15 Gennaio 2021

“Racket dei funerali, così agivano i ’cartelli’”

 

“Risulta pienamente dimostrata la configurabilità di due distinte organizzazioni criminali finalizzate alla consumazione dei delitti di corruzione”. Lo scrive il gup Grazia Nart, nelle motivazioni della sentenza in abbreviato del processo Mondo Sepolto, il racket delle pompe funebri nelle camere mortuarie degli ospedali Maggiore e Sant’Orsola, business che le due organizzazioni si spartivano.

Maxi inchiesta. L’indagine dei carabinieri, diretti dal pubblico ministero Augusto Borghini, esplose a gennaio 2019 con 30 misure cautelari – ma coinvolse 74 indagati, accusati a vario titolo tra l’altro di associazione a delinquere, riciclaggio, violazioni fiscali – e diversi sequetri che riguardarono quasi tutto il settore funerario bolognese. A metà novembre si è concluso un primo troncone del processo, con sei condanne in abbreviato, la più alta ad un anno e dieci mesi e altrettante assoluzioni. E oltre 20 patteggiamenti, fino a tre anni e sei mesi, a cui si sono aggiunti tre rinvii a giudizio e un proscioglimento in udienza preliminare. A luglio 2019 c’erano stati altri 19 patteggiamenti, tra cui quelli dei due uomini al vertice dei gruppi: quattro anni per Giancarlo Armaroli, titolare della ditta ‘Armaroli Tarozzi’ e tre anni e sei mesi per Massimo Benetti, presidente del Cif (Consorzio imprese funebri). Disposte confische totali per oltre 180mila euro, mentre sono toccati a titolo di risarcimento alle parti civili (Ausl, Sant’Orsola, Codacons, Regione Emilia-Romagna ed Eccellenza funeraria italiana) poco più di 90mila euro.

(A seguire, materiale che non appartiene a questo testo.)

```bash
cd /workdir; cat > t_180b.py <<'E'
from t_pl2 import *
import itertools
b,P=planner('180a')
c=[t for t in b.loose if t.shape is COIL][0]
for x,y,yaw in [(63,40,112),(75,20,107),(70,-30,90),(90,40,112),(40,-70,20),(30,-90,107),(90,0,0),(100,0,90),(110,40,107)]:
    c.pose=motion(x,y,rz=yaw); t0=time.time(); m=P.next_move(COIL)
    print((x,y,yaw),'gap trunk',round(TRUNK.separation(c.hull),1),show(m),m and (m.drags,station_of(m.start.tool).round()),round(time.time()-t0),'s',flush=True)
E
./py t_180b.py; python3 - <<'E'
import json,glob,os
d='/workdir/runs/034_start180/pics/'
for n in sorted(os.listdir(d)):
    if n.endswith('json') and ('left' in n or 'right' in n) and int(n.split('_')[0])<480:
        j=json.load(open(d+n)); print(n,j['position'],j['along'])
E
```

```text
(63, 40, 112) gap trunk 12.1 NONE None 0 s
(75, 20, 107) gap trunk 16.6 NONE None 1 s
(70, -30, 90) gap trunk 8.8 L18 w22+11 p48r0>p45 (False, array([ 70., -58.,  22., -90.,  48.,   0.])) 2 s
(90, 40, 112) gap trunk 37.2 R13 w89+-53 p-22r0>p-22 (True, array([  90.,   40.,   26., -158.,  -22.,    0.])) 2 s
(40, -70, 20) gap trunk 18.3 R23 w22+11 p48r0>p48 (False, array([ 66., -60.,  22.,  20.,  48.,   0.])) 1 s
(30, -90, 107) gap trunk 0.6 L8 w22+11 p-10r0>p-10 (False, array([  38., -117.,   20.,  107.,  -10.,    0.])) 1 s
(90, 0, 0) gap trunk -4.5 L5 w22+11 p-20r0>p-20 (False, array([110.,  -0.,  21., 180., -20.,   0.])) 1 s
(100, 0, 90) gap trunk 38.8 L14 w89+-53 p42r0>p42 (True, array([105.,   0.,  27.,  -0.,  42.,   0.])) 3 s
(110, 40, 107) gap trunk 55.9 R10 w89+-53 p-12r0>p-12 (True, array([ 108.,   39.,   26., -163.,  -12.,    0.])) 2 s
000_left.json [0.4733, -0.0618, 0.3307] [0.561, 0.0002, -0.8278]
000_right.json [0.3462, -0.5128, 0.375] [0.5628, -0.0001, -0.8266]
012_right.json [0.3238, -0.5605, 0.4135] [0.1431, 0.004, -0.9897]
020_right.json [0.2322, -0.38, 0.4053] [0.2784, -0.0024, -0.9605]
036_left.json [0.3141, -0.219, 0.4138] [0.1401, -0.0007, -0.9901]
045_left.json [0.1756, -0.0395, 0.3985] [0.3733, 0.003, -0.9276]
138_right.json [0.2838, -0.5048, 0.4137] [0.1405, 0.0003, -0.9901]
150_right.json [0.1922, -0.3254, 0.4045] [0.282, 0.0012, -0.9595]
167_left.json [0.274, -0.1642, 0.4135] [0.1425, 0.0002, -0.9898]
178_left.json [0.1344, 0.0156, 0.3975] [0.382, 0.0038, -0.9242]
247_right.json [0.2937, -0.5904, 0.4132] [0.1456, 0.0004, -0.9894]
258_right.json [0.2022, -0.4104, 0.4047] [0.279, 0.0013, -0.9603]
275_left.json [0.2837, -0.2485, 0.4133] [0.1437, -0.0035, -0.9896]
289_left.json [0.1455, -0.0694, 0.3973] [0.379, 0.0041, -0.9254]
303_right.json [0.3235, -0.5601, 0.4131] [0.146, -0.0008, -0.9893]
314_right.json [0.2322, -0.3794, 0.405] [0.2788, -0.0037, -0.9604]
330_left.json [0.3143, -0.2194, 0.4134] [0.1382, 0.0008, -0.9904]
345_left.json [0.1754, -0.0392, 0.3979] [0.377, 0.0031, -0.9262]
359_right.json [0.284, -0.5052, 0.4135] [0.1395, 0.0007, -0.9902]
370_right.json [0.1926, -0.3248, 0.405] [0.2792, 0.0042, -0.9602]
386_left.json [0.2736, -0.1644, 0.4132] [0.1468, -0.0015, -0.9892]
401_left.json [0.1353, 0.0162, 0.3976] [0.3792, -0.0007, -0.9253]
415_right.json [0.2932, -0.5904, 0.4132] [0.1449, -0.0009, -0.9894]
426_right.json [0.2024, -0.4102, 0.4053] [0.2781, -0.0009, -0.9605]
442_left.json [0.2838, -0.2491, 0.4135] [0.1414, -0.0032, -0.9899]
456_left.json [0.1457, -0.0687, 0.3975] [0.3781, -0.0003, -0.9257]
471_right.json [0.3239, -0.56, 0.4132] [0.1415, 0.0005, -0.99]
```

Riciclaggi. “Sul punto dell’imputazione di riciclaggio la sentenza giuridicamente è interessante e innovativa – il commento degli avvocati Guido Magnisi e Aldo Savoi Colombis per il loro assistito assolto e per il quale la Procura aveva chiesto la pena più alta, cioé due anni e otto mesi –. Nel provvedimento si afferma il principio che perché il reato si realizzi occorre una reale operazione diretta ad ostacolare la provenienza delittuosa del denaro”. Un deposito in una cassetta di sicurezza, come da accuse, dunque “non costituisce movimentazione né sostituzione a differenza di quanto avviene in un deposito in conto corrente dove le somme vengono automaticamente a confondersi anche con denaro di provenienza lecita: nel caso di una cassetta di sicurezza non c’è commistione alcuna e non c’è pertanto alcun possibilità di effetto dissimulatorio: in assenza di prelievi, il contante pur bene fungibile quello è e quello rimane”.

Due cartelli. Le accuse portarono alla luce due ‘cartelli’ di imprese che controllavano le camere mortuarie di Maggiore e Sant’Orsola. Con un unico obiettivo, “consolidare il monopolio dei funerali”. La prassi, si legge nell’atto, “vedeva agire i titolari delle imprese funebri dei due sodalizi i quali, sulla base di accordi taciti o espressi, riuscivano a farsi assegnare in modo prevalente i funerali di persone decedute negli ospedali”. Quelle assegnazioni “avvenivano tramite la costante corruttela degli infermieri addetti alle camere mortuarie dietro a pagamento in contante di somme di denaro”.